Prostate cancer is undoubtedly a serious problem, but I’m unaware of any country with such a screening programme – basically because we don’t know yet whether this does more good than harm.

PSA is very poor in discriminating between cancer and normal age-related growth of the prostate, hence many false positives and negatives.

While more prostate cancer is now being diagnosed as a result of PSA, much of it would not have caused problems in the man’s lifetime (though we cannot be sure which men this applies to). The so-called ‘‘popularity paradox’’ means that the worse a test is, the more people will regard themselves as survivors of cancer and naturally believe that it saved their life - wrongly in many cases.

Evidence seems to show that death from prostate cancer is at best minimally improved by screening and it may be outweighed by the significant side effects from biopsy and all available treatments.
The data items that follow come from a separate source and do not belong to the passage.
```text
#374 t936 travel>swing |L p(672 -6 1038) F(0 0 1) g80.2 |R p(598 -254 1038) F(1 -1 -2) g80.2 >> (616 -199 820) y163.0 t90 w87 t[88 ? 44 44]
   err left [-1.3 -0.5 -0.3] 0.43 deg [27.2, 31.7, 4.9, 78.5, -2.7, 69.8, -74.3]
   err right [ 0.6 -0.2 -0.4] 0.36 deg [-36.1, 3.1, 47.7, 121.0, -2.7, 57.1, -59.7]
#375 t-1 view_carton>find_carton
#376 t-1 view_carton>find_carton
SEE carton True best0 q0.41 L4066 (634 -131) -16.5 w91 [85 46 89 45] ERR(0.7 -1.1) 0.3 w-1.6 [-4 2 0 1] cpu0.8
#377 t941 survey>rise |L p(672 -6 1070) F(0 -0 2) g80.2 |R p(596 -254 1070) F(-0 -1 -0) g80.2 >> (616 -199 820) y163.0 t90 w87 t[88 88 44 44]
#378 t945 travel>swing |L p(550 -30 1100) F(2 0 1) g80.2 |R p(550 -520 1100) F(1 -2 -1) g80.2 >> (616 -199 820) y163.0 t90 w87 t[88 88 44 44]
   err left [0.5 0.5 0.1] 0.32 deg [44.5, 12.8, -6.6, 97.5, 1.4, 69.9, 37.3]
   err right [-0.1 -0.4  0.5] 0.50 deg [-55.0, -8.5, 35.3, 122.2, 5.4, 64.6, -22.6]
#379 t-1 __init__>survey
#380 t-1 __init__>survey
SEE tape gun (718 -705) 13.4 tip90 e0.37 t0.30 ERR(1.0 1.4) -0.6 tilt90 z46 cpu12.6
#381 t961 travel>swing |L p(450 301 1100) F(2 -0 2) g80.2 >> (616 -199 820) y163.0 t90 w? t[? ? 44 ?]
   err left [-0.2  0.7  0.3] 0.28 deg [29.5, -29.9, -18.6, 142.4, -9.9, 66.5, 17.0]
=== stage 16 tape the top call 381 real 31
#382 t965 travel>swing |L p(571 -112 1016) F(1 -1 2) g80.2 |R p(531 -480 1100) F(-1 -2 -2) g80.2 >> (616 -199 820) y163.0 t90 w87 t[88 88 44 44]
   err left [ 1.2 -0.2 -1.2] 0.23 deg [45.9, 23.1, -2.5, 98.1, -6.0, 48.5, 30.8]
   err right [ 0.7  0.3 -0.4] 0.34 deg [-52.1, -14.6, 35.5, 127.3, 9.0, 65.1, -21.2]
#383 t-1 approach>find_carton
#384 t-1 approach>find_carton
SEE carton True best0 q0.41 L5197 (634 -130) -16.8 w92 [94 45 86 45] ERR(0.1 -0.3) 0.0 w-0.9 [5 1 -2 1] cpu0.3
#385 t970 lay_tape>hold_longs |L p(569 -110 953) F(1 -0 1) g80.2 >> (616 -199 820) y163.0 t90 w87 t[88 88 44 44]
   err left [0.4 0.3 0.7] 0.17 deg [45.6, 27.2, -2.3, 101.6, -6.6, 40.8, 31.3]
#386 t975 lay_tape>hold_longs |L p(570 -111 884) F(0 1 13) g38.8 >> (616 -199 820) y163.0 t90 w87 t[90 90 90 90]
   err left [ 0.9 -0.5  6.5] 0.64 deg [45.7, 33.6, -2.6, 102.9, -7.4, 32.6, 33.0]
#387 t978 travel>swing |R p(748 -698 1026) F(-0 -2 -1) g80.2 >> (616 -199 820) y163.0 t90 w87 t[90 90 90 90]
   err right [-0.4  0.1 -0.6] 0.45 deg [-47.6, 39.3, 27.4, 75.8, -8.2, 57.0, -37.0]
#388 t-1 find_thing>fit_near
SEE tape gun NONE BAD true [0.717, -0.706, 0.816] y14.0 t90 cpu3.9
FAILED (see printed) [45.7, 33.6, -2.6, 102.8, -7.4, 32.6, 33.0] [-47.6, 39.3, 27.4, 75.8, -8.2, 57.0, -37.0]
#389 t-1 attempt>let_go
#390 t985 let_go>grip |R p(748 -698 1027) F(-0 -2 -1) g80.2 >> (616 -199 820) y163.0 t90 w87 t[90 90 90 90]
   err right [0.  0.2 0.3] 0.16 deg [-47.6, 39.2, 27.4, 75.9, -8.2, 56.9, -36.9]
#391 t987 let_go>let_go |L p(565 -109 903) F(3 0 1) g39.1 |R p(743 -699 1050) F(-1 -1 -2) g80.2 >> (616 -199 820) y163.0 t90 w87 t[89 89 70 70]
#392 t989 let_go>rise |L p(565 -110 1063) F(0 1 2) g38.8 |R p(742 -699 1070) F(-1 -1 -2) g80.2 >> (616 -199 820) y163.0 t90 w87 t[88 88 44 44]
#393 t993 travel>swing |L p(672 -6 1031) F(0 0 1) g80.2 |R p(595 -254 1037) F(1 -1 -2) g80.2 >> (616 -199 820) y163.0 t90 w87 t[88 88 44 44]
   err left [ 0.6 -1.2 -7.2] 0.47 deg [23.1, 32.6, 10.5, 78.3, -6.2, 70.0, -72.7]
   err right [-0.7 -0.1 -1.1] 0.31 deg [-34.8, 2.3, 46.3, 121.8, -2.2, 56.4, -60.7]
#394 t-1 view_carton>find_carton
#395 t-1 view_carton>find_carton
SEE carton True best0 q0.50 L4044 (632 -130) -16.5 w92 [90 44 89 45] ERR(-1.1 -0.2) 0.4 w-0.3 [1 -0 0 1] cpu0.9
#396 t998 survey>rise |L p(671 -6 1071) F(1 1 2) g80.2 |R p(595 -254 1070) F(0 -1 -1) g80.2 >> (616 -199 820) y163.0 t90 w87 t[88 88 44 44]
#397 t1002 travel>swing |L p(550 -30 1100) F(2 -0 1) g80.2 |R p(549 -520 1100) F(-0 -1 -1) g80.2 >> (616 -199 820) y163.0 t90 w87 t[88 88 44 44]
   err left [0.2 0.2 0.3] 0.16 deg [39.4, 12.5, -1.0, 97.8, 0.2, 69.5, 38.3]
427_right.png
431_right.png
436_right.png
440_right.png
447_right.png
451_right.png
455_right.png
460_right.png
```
Emerging protocols including MRI scanning might possibly be better, but this is still unproven and unfeasible in the poorly resourced New Zealand health system. Until we have better tests, men need to discuss these issues carefully with their doctor.

Dr Jim Ross
GP and senior lecturer, Otago Medical School

 

It’s a barker

Thank you Deborah Robb for your entertaining and colourful portrayal of the government as a slavering three-headed dog. (Letters ODT 1.11.24). It reminded the huge majority of us who voted for it of the other much more sinister three-headed coalition mongrel lurking on the opposition benches.

John Day
Wanaka

 

A puzzling use of corporate speak, or not?

I was privileged to have a conversation with the young man who wore our Dunedin (‘‘They Save We Pay’’) gang patch to the Class Act presentation. We were both puzzled by what a ‘‘kick-arse’' hospital is.

Among the erudite readers of your paper there must be someone who knows what this expression means. Or is it indeed part of the ‘‘corporate speak’' language that the Prime Minister recognises he uses a lot while talking with an RNZ journalist recently? Just wondering.

Roly Scott
Caversham

 

The ‘c’ word

I agree with Cr Steve Walker that Christopher Luxon, in entering the back door of the Dunedin Public Art Gallery where he was due at an event, is cowardly.

He clearly promised to build the Dunedin hospital when pitching for southern votes, then, hiding behind Shane Reti's skirts, he has broken that promise. And he did not have the courage to face protesters and justify his backslide. In my view, that makes him a liar and a coward and definitely not fit to be our PM.

Ewan McDougall
Broad Bay

 

A cunning plan

As Blackadder put it ‘‘a plan so cunning you could put a tail on it and call it a weasel.’’ I would not put it beyond this coalition to delay as long as possible proposed changes to our hospital.

Costs will increase, meaning they will slash and burn even more. Maybe to the point where it can no longer be accredited as a teaching hospital. At that point Dr Reti, against all common sense and fiscal nous, will keep pushing for Hamilton to have a medical school.